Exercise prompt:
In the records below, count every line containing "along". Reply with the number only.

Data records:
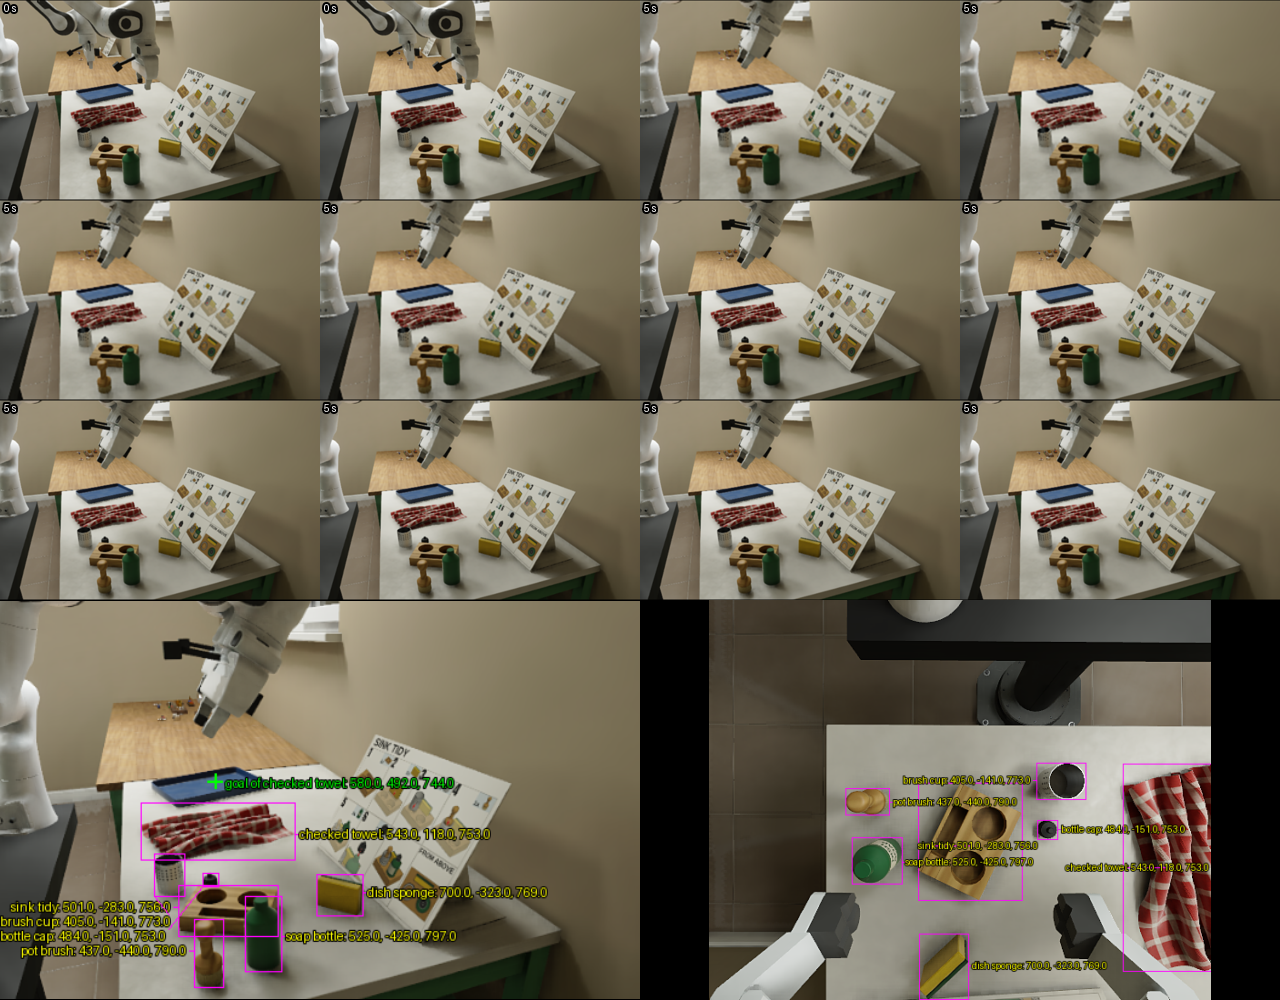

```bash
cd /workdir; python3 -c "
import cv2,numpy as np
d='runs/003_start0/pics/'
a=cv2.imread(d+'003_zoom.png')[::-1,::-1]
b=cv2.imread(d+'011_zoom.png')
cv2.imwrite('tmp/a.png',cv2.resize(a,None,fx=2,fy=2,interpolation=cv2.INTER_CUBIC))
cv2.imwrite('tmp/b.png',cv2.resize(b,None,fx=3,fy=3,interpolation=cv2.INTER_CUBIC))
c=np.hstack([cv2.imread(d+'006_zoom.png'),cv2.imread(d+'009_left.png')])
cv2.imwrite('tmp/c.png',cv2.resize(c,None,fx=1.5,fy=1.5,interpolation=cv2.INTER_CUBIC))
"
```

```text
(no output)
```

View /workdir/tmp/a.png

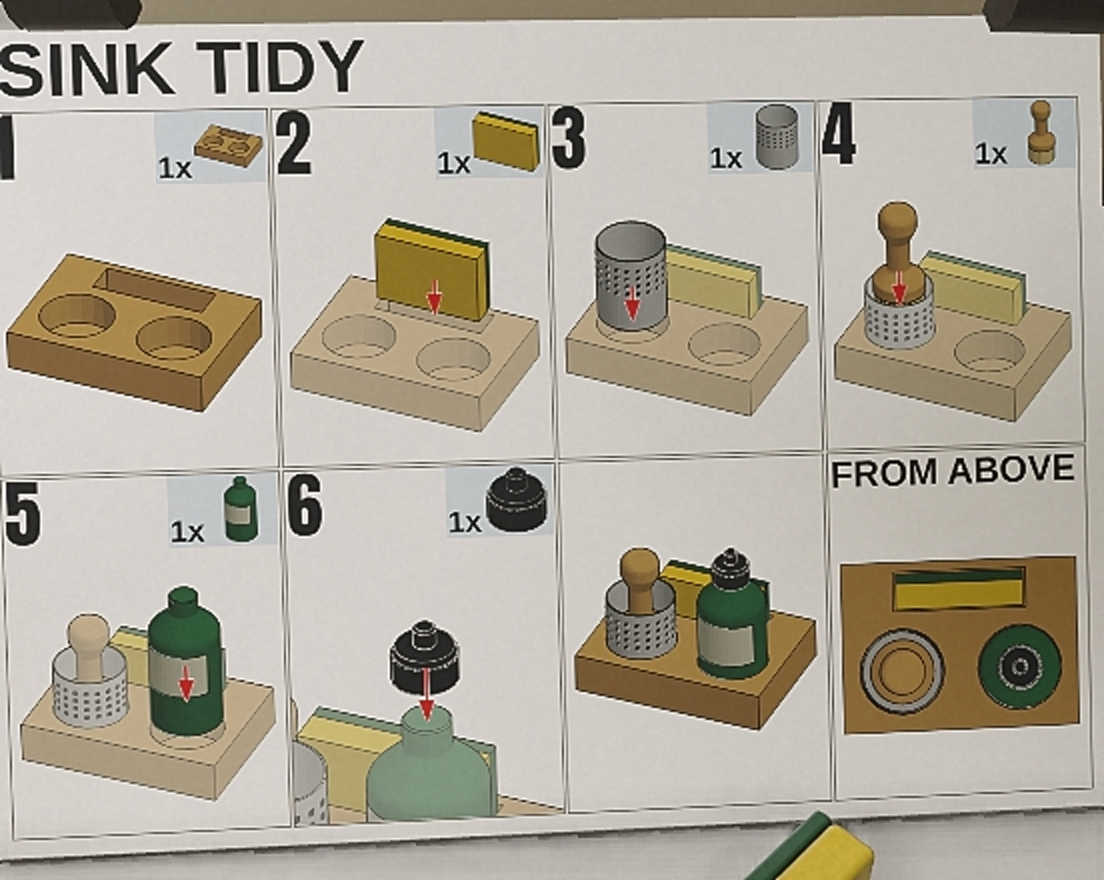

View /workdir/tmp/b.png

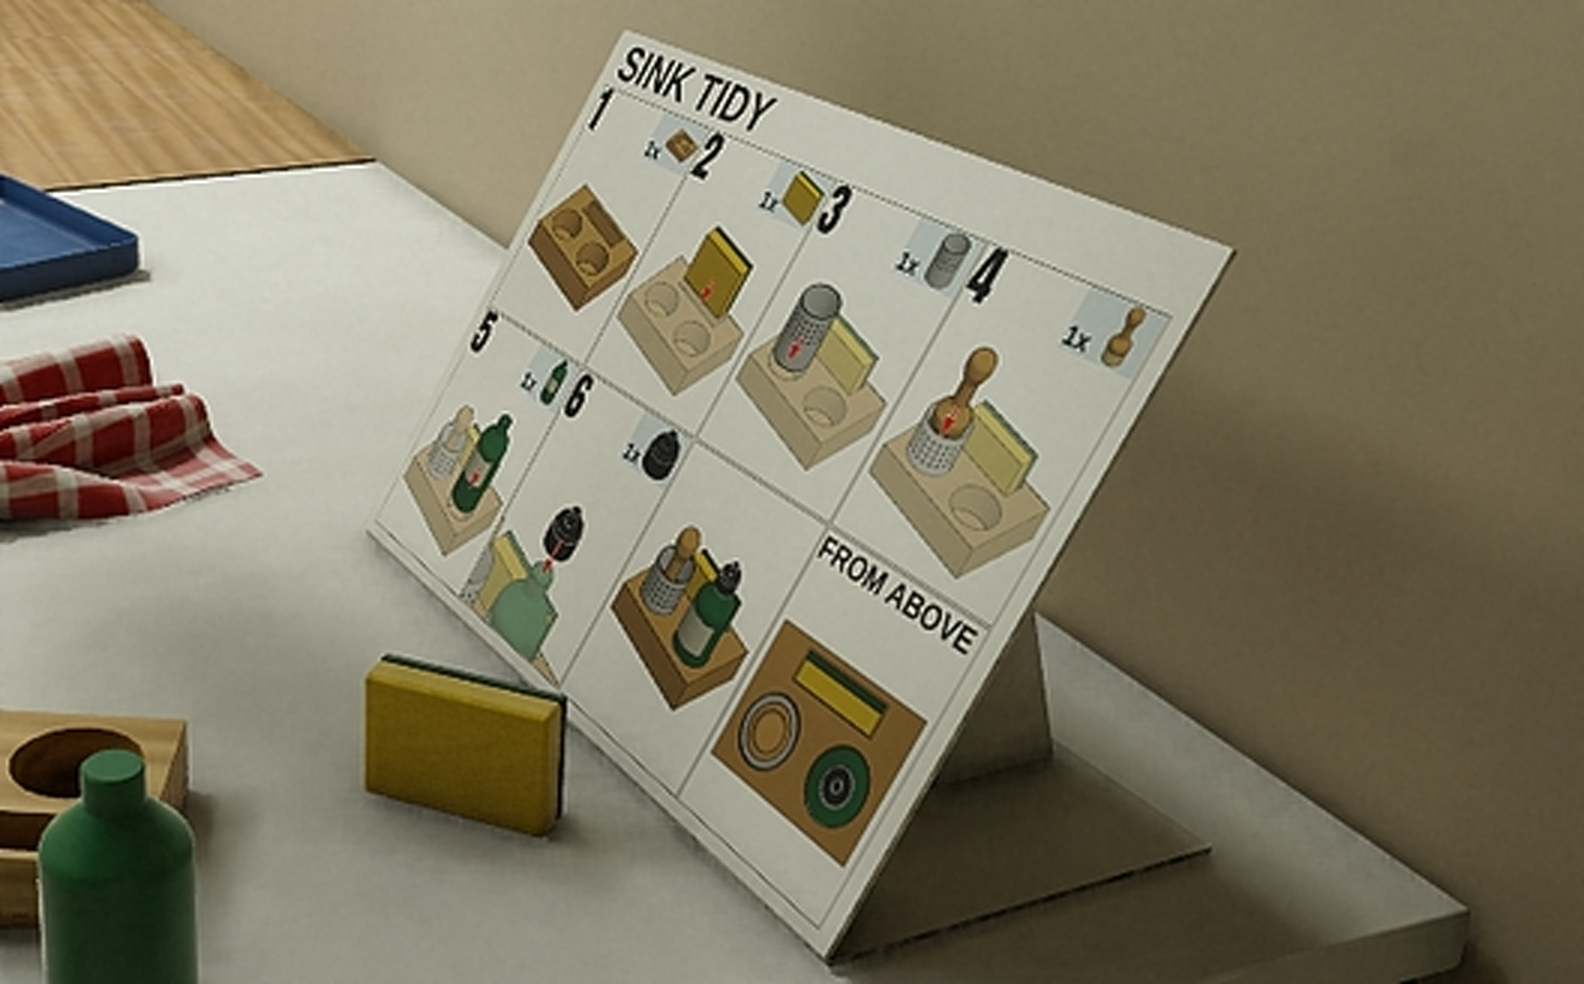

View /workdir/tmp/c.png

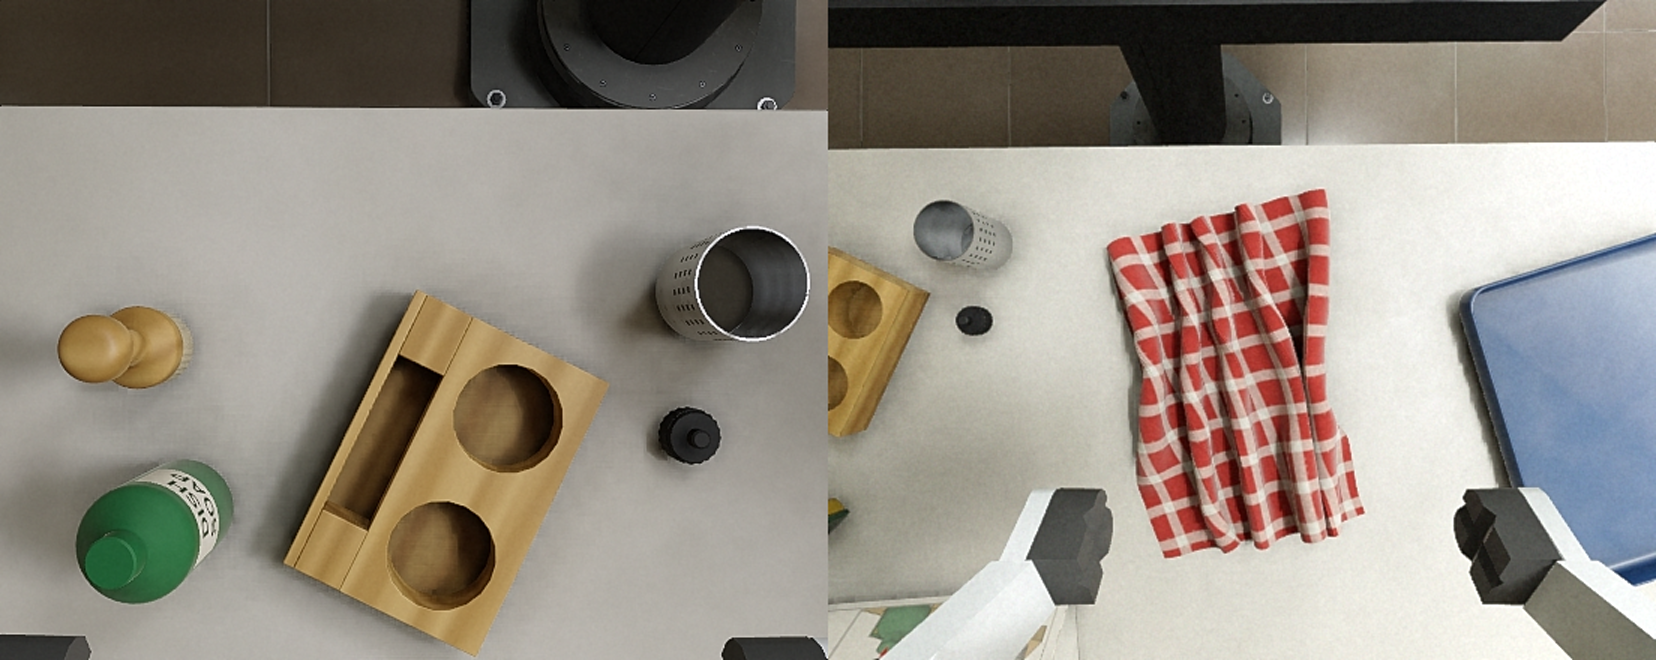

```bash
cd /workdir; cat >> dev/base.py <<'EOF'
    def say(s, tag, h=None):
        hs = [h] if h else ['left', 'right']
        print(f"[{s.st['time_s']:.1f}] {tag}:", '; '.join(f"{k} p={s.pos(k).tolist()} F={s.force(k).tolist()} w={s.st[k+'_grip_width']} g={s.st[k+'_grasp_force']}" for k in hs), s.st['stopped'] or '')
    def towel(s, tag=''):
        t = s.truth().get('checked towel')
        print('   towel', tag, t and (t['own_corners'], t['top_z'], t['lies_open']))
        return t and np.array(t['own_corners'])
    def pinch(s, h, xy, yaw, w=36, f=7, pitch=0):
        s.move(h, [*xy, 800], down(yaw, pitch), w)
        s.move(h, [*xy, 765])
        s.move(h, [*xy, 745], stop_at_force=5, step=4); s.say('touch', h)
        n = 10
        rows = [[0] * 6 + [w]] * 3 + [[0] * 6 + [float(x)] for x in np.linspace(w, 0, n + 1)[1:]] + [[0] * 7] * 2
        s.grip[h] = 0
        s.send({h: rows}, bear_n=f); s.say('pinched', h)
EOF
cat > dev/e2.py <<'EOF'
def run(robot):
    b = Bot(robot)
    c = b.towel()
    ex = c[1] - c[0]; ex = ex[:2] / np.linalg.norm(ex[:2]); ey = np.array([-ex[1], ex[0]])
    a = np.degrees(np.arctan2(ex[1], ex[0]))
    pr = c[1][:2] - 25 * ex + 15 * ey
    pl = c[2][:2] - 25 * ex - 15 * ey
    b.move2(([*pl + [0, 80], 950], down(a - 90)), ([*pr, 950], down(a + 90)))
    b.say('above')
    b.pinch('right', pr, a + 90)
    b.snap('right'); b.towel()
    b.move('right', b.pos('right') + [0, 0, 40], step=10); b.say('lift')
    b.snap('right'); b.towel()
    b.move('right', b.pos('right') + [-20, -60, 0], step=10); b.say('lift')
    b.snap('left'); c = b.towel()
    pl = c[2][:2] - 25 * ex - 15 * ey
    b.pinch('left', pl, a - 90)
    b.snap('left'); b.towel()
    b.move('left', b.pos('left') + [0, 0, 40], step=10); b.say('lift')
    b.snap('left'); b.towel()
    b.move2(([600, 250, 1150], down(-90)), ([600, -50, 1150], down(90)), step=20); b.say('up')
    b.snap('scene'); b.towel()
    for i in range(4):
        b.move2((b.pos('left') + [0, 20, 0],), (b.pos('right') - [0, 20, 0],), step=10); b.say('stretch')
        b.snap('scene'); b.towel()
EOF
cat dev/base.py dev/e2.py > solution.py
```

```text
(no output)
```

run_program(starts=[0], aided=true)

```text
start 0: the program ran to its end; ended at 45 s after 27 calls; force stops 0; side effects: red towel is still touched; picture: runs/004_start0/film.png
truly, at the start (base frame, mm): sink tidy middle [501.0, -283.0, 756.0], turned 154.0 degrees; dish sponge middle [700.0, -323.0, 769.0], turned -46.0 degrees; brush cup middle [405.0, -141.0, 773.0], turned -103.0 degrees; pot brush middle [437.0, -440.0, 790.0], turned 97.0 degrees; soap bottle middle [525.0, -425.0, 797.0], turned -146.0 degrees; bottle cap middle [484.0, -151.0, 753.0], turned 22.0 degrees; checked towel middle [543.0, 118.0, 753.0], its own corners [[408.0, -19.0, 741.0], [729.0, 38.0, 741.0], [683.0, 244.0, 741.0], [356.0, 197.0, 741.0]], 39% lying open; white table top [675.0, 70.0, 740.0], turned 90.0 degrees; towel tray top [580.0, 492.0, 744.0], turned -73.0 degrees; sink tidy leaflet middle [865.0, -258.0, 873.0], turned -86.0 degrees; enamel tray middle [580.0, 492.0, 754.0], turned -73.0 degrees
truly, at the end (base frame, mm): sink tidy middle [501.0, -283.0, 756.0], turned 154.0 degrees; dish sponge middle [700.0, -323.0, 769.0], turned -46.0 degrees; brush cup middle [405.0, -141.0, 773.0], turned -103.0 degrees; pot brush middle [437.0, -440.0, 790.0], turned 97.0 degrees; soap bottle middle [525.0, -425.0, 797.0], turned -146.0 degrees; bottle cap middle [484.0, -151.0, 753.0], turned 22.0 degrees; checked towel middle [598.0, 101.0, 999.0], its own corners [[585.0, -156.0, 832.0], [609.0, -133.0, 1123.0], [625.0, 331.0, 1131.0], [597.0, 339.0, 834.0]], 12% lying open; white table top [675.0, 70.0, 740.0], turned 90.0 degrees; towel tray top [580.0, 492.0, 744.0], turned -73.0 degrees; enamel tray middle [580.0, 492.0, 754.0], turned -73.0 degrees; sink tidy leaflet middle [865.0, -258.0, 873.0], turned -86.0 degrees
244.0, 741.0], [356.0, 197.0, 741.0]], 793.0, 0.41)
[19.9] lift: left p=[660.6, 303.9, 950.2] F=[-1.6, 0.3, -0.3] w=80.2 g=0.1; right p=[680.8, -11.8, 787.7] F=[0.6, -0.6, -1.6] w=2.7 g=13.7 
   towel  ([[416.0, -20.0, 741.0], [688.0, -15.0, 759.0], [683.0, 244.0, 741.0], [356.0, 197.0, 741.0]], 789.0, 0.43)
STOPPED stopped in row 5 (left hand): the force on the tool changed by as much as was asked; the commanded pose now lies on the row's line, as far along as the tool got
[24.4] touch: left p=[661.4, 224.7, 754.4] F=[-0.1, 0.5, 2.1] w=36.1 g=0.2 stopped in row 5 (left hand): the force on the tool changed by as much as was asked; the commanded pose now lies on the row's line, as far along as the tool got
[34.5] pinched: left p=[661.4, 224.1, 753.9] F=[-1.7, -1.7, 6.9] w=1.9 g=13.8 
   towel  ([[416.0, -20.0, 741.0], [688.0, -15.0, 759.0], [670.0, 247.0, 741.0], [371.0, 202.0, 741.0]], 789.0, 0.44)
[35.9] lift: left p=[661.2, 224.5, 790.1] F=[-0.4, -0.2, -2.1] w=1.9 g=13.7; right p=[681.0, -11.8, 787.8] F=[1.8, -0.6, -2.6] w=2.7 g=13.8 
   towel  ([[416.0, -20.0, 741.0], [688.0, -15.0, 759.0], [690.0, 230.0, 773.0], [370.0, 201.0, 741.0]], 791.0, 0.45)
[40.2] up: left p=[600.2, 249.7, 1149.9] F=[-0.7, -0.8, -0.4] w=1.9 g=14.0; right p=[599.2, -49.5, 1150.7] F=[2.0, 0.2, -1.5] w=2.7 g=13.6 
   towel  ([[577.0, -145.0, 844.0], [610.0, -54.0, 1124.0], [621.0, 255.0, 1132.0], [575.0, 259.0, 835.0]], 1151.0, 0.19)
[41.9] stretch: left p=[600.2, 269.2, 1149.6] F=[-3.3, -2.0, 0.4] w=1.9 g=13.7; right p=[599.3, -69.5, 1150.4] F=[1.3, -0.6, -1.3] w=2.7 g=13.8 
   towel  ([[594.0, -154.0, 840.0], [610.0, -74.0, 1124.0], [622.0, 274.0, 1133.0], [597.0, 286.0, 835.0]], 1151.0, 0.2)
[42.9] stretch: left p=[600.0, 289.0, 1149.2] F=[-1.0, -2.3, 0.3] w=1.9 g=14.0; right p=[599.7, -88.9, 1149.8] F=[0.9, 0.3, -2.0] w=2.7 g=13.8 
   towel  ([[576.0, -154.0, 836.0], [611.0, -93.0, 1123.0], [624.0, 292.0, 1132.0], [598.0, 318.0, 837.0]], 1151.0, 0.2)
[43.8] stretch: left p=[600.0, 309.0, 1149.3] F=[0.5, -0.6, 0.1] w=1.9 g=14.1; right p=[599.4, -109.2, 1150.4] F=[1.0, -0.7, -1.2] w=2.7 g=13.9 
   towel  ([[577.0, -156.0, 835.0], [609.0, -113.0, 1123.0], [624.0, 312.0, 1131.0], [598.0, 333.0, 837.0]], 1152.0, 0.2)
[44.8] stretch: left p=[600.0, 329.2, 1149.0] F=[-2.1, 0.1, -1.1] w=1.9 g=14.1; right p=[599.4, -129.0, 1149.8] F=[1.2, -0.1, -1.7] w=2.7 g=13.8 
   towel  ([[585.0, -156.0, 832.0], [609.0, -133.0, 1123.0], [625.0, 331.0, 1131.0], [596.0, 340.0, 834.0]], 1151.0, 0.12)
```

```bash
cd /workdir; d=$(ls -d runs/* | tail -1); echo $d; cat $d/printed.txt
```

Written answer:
2